From Newark to World Trade, PATH Engineer Stays the Course

By Abigail Goldring, Media Relations Staff

The view from the front of a PATH train on the Newark-World Trade Center line is breathtaking.

PATH Engineer Elena Clarke enjoys that rare view every day, watching the sun set over the city skyline while she’s on the job. “I remember when I first saw that view,” she recalled as she headed east into New York from Newark Penn Station on a recent afternoon run.

Clarke sits at the front of the train, controlling its speed, among many other crucial tasks in order to transport thousands of passengers safely from one side of the Hudson to the other. In addition to operating the entire train, she’s also looking out for hazards on the tracks – everything from maintenance workers to dropped cell phones – and constantly coordinating with her fellow conductor and the control desk.

“I don’t think people realize that there’s a real person up front keeping that train moving,” Clarke said. “I’m laser-focused when I get in that seat. I’m the reason people get to work or go home to their families, and that’s a lot of responsibility, but it’s really rewarding.”


    A view from the front

Clarke wasn’t always in the driver’s seat. After college, she wanted to be a professor but eventually realized that she didn’t want to be in school for that long. After a few different jobs, her father, a second-generation Port Authority employee (making her a third), suggested that she go after an engineer or conductor job at PATH.

“My first thought was, are you crazy? I can’t drive a train!” Clarke remembered.

Nevertheless, she applied to work at PATH. And although she was passing all her tests, she still felt like she didn’t belong in the engineer’s chair. “Before I started at PATH, I thought working with trains was a man’s world,” she said. “I thought I was going to be looked at as a joke.”

But as Clarke transitioned from passenger assistant to conductor to engineer, she started to see the number of female engineers increasing. Today, she’s among 37 other female engineers, up from just three in 2000. “I saw other women doing the jobs that I wanted to do, and it made me feel like I can do this and I want to do this,” she said.

Operating a PATH train on the system’s busiest line during rush hour takes an incredible degree of focus and quick decision-making. Dan Ryan, a dispatcher based in Newark, has experienced Clarke’s skill firsthand. “Elena is so dependable. I know I can count on her for anything, whether that’s keeping her train on time or helping out a fellow crew member,” he said.


Two generations of Clarkes (and Port Authority)

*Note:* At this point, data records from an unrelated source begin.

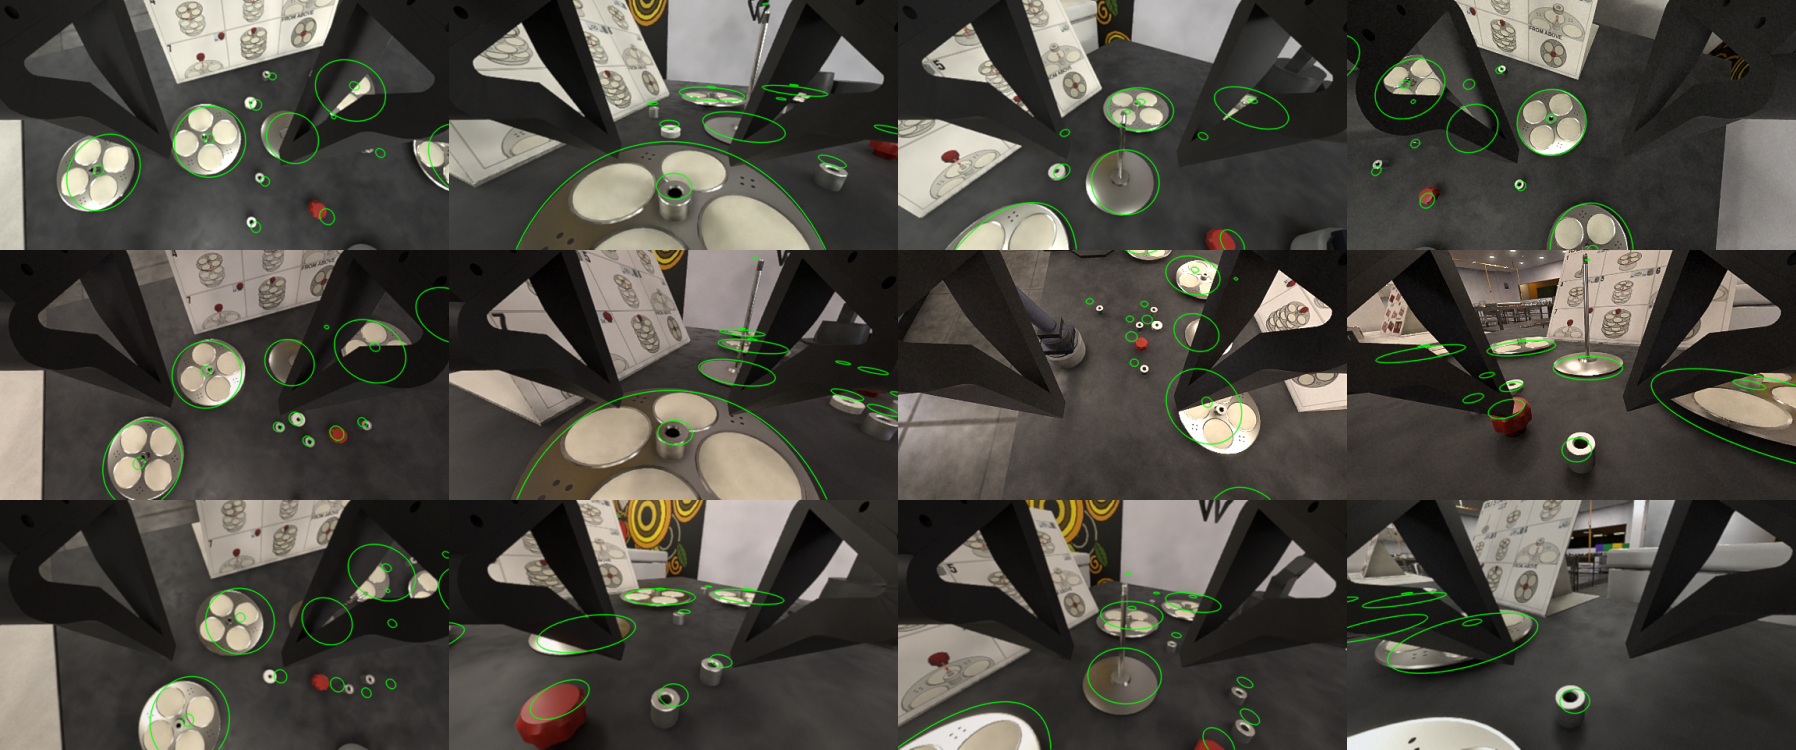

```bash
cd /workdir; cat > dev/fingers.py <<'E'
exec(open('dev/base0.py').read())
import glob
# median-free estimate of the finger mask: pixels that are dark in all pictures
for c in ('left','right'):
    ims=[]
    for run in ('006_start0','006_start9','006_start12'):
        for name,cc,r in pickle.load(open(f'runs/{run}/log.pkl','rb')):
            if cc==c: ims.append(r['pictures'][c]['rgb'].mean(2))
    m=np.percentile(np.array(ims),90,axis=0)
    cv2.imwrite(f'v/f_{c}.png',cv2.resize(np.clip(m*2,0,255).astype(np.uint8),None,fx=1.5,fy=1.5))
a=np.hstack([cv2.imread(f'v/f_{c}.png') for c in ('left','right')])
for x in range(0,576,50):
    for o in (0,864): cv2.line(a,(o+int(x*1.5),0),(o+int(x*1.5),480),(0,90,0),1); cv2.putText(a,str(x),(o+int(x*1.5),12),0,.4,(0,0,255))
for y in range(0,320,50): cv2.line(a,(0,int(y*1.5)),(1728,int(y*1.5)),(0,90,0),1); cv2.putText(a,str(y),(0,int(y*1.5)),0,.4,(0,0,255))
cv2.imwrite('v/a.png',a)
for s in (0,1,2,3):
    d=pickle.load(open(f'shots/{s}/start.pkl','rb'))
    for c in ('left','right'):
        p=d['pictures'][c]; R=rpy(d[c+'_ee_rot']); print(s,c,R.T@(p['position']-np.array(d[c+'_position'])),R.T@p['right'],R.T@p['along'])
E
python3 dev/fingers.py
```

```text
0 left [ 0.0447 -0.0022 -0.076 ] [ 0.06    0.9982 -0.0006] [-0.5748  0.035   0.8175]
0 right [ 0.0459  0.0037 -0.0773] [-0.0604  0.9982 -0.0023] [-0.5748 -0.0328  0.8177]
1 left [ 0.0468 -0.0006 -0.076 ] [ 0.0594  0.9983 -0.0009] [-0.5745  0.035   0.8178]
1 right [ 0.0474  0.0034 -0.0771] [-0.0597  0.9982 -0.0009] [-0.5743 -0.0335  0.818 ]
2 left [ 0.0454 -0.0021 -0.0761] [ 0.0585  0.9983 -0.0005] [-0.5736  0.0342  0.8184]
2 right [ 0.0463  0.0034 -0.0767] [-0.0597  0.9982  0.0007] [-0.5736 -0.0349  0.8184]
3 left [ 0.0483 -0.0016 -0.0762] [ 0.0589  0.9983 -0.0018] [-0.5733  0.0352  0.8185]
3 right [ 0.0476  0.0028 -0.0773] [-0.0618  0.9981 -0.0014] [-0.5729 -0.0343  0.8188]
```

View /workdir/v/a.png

Clarke’s job is not an easy one and her dedication does not go unnoticed, whether that’s out in the field below the Hudson River or back at her parents’ house in South Carolina.

“If her grandfather was alive today, he’d be very proud that she’s a third generation Port Authority employee,” said her father, Michael Clarke. “Knowing that she’s now confident in what she initially saw as a very challenging job, it also makes me proud to have her as my daughter and my co-worker.”